Reopening is what happens when we find a new, better path to a previously expanded node. This is a potentially confusing point because admissibility guarantees for the goal node that this will not happen, but it makes no such guarantee for other nodes.

Have a look at this search problem, where the red numbers are our heuristic.

 

 

 

Note that the heuristic is quite odd, but it is admissible, mostly thanks to the massive 20-cost action required to reach the goal.

Now let's run A* on this problem. Start with Priority Queue (PQ) of {a: 0}.

• Expand a, adding b (f=3) and d (f=5) to the priority queue. PQ={b: 3, d: 5}

• Expand b, adding c (f=12). PQ={d: 5, c: 12}

• Expand d, adding e (f=24). PQ={c: 12, e: 24}

• Expand c, adding d (f=4). PQ={d: 4, e: 24}

• ???

We clearly need to expand d next in order to find the optimal solution (a->b->c->d->e (23)). But d was already added to the closed set! This is where slide 32/50 from Chapter 2: Search Algorithms (the slides) comes into play. It allows us to reopen the state d, hence "A* with reopen". If this is not allowed, this node will be discarded and we will instead expand the only remaining node. It contains a goal state, so we return the path a->d->e (24).

This seems like a bit of a problem for A* search, since we can end up with multiple nodes representing the same state. See here how A* has two nodes (n2 and n4) both representing state d.

 

 

 

I haven't thought about how big a problem this is, the possibility that the number of nodes could end up asymptotically dominating the number of states?

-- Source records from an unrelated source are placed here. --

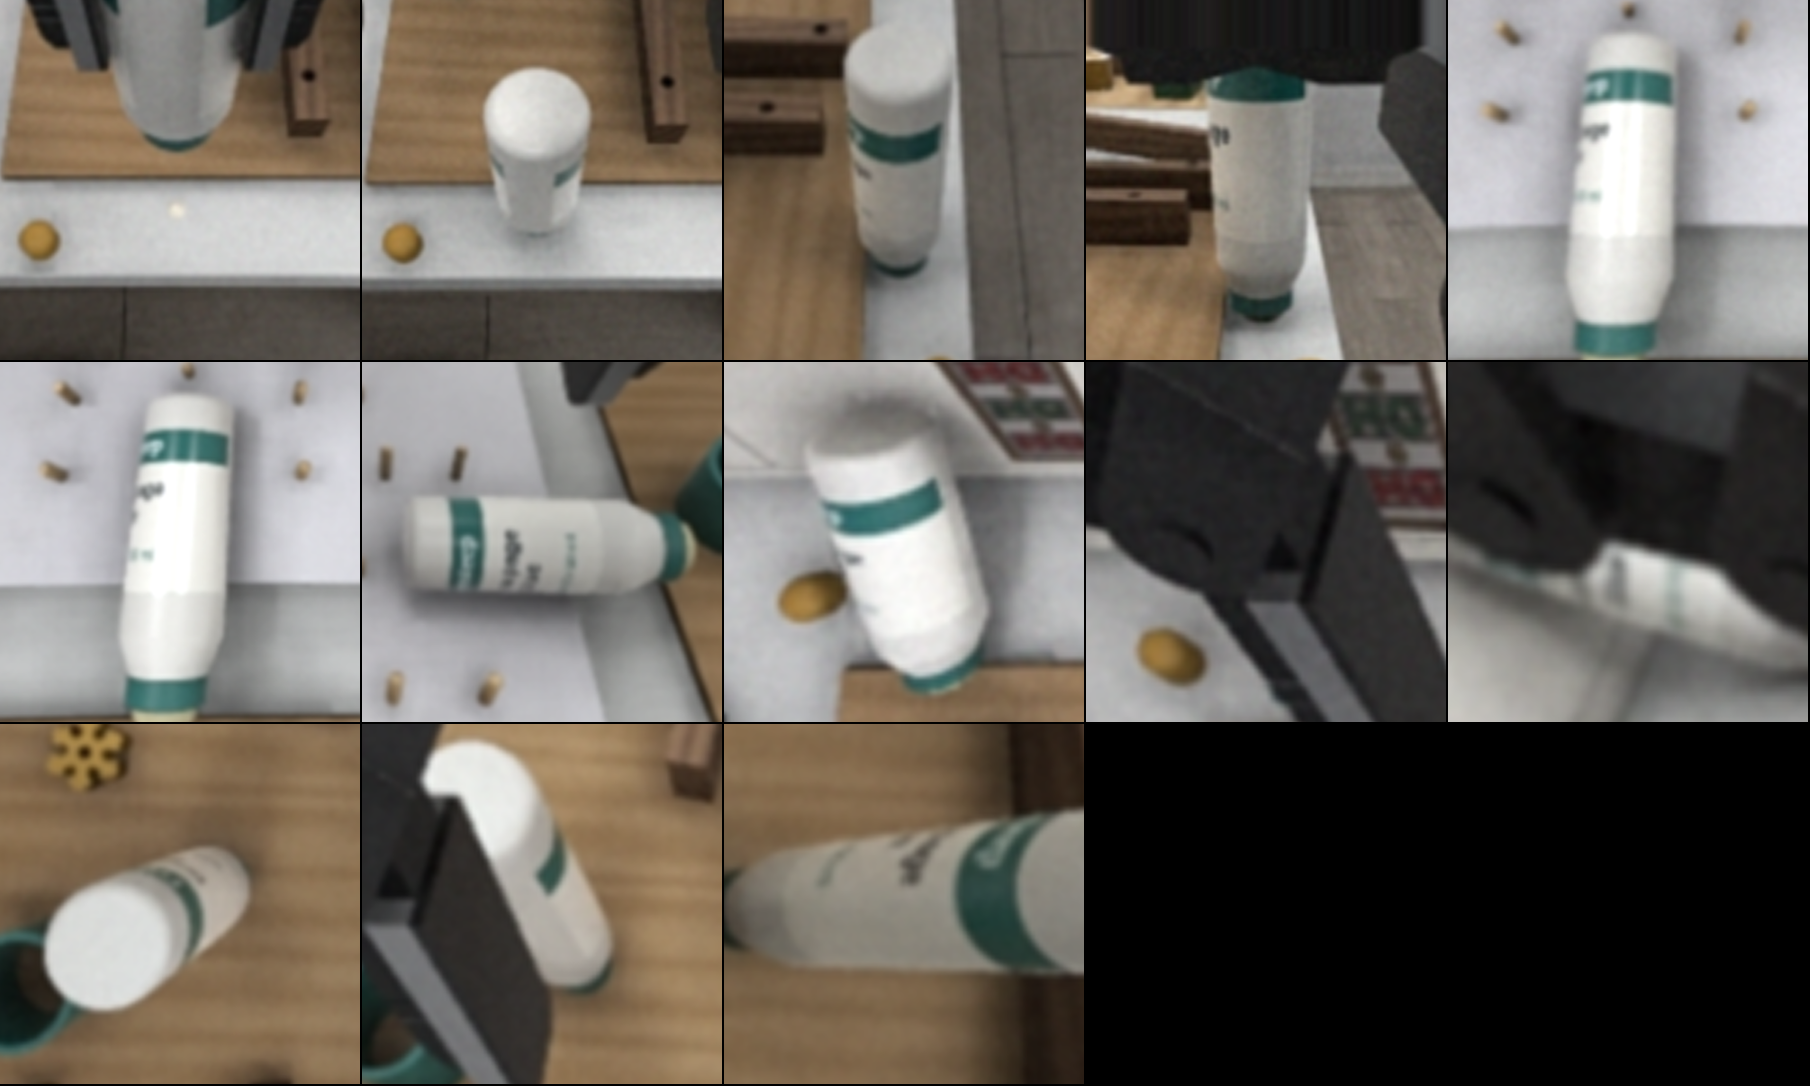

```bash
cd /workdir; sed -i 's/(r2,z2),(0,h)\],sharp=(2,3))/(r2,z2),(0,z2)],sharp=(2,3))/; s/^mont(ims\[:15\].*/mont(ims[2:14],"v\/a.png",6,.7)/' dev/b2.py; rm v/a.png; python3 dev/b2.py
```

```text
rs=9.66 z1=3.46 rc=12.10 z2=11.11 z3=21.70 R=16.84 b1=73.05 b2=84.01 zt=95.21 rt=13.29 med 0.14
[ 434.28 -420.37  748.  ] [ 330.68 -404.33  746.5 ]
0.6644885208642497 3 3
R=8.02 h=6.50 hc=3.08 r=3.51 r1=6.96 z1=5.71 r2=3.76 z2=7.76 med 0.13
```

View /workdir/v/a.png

Important note: The heuristic in the problem I gave is not consistent - check the transition from state c to state d. I'm not sure whether a consistent heuristic removes the need for reopening, so I'll have a think about that. This answer is already long enough though, so I'll leave it with the code specification for the problem in case anyone else would like to play around with it.

 1 problem = Problem(
 2     "a",
 3     {"a", "b", "c", "d", "e"},
 4     {"e"},
 5     {
 6         "a": {("a", "b"), ("a", "d")},
 7         "b": {("b", "c")},
 8         "c": {("c", "d")},
 9         "d": {("d", "e")},
10         "e": {},
11     },
12     {
13         ("a", ("a", "b")): "b",
14         ("a", ("a", "d")): "d",
15         ("b", ("b", "c")): "c",
16         ("c", ("c", "d")): "d",
17         ("d", ("d", "e")): "e",
18     },
19     {
20         ("a", "b"): 1,
21         ("a", "d"): 4,
22         ("b", "c"): 1,
23         ("c", "d"): 1,
24         ("d", "e"): 20
25     }
26 )
27 heuristic = {
28     "a": 3,
29     "b": 2,
30     "c": 10,
31     "d": 1,
32     "e": 0
33 }

A consistent heuristic, reopening is not needed.

Given that c was expanded before b, and our heuristic is consistent, is it possible that P2 is shorter than P1? I will try to show that it is not.

At expansion-time of c, we must have had f(c) <= f(b). I will use C_P(a,b) to denote the cost of going from a to b via a subset of path P. f(c) = g(c) + h(c) = C_P1(a,c) + h(c), and similarly f(b) = C_P2(a,b) + h(b), giving us the inequality

C_P1(a,c) + h(c) <= C_P2(a,b) + h(b) [1]

Now because h is consistent, we can be sure that h(b) <= h(c) + C_P2(b,c). Substituting into [1], we get

C_P1(a,c) + h(c) <= C_P2(a,b) + h(c) + C_P2(b,c),

therefore C_P1(a,c) <= C_P2(a,b) + C_P2(b,c) = C_P2(a,c) as required; P2 is no shorter than P1.

Proofs related to A* and heuristics: Generalized best-first search strategies and the optimality of A*, Rina Dechter and Judea Pearl, 1985

It is possible that the number of node expansions during the search are greater than the number of states in the transition system. But not always. It depends upon the heuristic function.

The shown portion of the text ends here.